En estos días Colombia ha estado presente en los medios de
información porque a) ayer lunes su selección de futbol fue derrotada por la
uruguaya en el torneo sudamericano sub 20, con una anotación de Javier
Chevantón en el minuto 9, y porque, b) ese mismo día 11 personas, entre ellas
cuatro niños, fueron asesinadas a balazos por hombres no identificados en el
municipio de Hato Nuevo, departamento de La Guajira, en el noreste del país. Retomando
la versión de la policía, Reuters atribuye el hecho a “los enfrentamientos y
las venganzas entre las tribus indígenas que habitan esa región”, pero tanto
esa agencia como AP destacan, a guisa de contexto, que las muertes ocurrieron
en una zona en la que operan grupos paramilitares de ultraderecha.

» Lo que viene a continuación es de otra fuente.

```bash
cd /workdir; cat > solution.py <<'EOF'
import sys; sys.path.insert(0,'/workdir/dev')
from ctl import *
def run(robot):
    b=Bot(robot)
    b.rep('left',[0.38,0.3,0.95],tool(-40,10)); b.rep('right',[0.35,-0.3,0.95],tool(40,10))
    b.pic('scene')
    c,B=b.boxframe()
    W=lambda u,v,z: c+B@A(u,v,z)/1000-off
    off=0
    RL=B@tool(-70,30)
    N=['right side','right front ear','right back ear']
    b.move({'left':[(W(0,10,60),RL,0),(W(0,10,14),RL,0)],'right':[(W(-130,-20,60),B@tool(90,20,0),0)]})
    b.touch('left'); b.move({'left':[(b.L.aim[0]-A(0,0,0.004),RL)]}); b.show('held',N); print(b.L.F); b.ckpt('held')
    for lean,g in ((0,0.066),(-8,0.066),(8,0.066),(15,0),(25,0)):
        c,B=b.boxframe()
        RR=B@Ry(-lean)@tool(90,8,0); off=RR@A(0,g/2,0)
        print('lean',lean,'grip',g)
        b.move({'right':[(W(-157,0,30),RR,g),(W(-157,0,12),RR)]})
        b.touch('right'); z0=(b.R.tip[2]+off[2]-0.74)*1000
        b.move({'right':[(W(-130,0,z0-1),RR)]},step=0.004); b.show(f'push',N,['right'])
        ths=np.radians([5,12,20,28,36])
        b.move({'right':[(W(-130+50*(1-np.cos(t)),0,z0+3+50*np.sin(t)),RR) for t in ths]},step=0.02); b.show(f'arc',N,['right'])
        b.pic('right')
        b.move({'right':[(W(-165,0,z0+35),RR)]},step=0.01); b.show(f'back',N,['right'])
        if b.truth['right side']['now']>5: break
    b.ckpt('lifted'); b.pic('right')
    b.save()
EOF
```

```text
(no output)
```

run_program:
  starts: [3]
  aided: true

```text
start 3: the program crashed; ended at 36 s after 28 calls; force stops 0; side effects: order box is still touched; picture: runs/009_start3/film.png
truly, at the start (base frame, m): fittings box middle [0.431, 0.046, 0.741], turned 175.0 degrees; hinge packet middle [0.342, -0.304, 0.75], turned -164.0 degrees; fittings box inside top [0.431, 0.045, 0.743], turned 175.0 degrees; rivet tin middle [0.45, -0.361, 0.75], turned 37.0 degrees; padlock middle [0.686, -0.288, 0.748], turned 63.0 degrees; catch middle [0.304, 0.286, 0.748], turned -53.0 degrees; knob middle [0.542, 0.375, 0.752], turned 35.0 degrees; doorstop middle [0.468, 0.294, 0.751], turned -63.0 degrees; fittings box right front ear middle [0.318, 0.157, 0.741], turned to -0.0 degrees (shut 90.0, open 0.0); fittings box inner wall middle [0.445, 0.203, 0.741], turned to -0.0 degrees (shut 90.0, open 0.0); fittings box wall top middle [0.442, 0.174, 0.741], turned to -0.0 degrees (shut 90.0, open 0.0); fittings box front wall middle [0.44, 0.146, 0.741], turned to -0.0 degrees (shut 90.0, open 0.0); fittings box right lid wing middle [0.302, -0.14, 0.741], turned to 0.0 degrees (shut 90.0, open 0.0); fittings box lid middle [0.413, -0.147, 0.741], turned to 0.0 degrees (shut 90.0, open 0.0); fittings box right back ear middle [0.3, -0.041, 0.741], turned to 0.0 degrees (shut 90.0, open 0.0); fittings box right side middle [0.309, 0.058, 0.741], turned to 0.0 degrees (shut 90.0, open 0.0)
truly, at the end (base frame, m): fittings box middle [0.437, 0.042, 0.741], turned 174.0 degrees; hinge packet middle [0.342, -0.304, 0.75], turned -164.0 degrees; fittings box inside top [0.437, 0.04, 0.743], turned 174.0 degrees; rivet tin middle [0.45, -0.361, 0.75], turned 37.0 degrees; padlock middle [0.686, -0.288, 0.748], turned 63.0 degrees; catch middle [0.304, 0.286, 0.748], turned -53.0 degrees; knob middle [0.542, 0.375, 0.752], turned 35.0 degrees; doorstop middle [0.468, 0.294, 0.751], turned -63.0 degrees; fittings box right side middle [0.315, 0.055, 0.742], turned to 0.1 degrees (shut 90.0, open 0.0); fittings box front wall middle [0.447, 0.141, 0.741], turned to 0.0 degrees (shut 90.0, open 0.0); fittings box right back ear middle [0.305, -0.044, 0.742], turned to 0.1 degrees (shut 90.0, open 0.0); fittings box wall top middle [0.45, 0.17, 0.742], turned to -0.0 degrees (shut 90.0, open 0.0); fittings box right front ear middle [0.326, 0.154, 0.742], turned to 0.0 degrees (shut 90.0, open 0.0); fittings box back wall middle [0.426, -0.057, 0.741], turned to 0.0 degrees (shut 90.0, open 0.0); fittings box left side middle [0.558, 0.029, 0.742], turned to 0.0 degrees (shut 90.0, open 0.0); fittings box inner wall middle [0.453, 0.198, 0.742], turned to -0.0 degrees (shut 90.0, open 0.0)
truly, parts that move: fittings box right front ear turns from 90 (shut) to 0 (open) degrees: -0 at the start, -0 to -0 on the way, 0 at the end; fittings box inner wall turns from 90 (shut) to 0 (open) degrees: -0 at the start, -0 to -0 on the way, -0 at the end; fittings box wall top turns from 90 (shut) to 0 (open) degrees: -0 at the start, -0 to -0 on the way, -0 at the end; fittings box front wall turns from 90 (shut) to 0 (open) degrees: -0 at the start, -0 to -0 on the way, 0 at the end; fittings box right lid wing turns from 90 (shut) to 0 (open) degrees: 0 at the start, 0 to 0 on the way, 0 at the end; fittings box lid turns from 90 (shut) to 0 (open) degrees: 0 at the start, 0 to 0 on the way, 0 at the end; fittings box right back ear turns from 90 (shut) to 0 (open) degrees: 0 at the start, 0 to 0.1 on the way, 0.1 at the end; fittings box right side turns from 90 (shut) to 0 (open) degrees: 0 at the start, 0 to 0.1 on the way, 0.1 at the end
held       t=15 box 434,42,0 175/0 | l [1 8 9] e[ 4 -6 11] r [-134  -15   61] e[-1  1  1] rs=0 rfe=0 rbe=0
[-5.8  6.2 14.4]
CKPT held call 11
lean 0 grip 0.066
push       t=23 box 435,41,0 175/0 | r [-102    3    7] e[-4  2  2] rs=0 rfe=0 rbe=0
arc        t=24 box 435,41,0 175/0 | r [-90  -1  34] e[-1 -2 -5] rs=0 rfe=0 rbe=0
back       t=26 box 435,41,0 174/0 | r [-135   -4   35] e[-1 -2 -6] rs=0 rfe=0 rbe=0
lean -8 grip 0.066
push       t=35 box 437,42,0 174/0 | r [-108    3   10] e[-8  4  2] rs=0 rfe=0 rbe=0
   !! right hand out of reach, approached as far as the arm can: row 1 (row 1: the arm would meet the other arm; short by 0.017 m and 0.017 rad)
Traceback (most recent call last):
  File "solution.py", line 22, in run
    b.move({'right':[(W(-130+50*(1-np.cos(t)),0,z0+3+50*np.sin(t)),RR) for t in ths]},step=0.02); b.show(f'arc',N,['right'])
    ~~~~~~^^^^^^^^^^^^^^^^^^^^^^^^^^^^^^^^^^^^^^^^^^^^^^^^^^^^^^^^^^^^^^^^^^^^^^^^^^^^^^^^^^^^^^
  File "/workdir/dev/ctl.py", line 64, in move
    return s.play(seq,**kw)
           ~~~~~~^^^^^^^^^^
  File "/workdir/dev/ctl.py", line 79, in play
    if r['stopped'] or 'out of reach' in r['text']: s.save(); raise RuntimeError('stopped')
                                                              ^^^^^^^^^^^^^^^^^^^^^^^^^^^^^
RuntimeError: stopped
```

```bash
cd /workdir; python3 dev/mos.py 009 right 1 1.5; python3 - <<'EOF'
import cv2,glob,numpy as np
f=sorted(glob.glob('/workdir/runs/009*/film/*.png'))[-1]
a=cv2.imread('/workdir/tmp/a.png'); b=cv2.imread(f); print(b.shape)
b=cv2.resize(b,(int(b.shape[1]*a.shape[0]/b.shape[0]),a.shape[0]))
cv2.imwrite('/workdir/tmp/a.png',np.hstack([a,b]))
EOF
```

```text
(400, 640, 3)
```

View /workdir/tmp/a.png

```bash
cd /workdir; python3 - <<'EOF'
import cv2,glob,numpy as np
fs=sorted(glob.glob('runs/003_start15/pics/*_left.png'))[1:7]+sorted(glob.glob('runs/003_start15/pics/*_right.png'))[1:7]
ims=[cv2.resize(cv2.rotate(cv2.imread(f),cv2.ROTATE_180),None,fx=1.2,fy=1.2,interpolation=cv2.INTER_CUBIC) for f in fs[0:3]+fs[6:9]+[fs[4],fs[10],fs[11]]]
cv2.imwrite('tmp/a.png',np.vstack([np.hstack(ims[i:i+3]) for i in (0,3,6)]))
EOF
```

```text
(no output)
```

Las noticias
colombianas de los días recientes pueden sintetizarse, pues (aunque toda
síntesis distorsiona la realidad), en un balón dentro de la portería colombiana
--que, según el reglamento de la FIFA, ha de medir 7.32 por 2.44 mts., y que
puede estar dotada de redes de cáñamo, yute o nailon-- y 11 cuerpos metidos en
sus respectivos ataúdes de longitudes diversas --porque entre ellos hay los de
cuatro niños-- y cuyo material más frecuente, en zonas rurales como la
referida, es la madera, por más que en las áreas urbanas de esta región del
mundo proliferen las cajas mortuorias metálicas de distintos precios y
categorías.
A decir verdad, el domingo se generó, en el país
sudamericano, un tercer despacho de prensa: cinco miembros del ejército muertos
por guerrilleros de las Fuerzas Armadas Revolucionarias de Colombia (FARC) en
el departamento del Casanare. Pero este hecho, a diferencia de los dos
mencionados arriba, y que fueron consignados en notas largas (25 o más
renglones), mereció sólo seis líneas de Europa Press: una por cada muerto, más
el encabezado. Es entendible: por esos días, los combates entre los militares y
las guerrillas, si no se saldan con un marcador de al menos varias decenas de
cadáveres, son cosa que no conmueve ni interesa a casi nadie y cuyo valor
informativo se considera tan poco relevante para el mundo como los resultados
del futbol de tercera división.
Sin embargo, mañana miércoles el presidente Andrés Pastrana
habrá de tomar una decisión de veras importante en el terreno de la guerra:
prorrogar, o no, la desmilitarización de una zona de 42 mil kilómetros
cuadrados que tiene su centro en el pueblo de San Vicente del Caguán, en donde
han tenido lugar los hasta ahora infructuosos diálogos de paz entre su gobierno
y la comandancia de las FARC. Ante la falta de resultados, muchas voces --civiles,
militares y gringas-- presionan al mandatario para que interrumpa las gestiones
pacificadoras, argumentan que la zona desmilitarizada sólo ha servido para que
en ella la insurgencia se rearme y se fortalezca, y exigen que los militares
tomen el control de la región. Tal vez Pastrana las escuche, porque su desgaste
político es notorio. Tal vez decida, a pesar de todo, ampliar el plazo y
proseguir la búsqueda de la paz. En cualquiera de los casos, en Colombia
seguirá habiendo muertes violentas por un tiempo. Habrá menos, y por un plazo
más breve, si las negociaciones siguen. En cambio, si el ejército es lanzado a
partir de mañana a desalojar a los guerrilleros, la producción de ataúdes --de
madera y de metal-- tendrá que adquirir un ritmo frenético para cubrir la
demanda, porque entonces el marcador, para ambos bandos, será realmente
abultado. De todos modos, a la larga, Pastrana mismo o un sucesor suyo tendrán
que sentarse a negociar la paz sobre una montaña de muertos de todas las
edades, de ambos sexos, de diversos oficios y de variada condición social.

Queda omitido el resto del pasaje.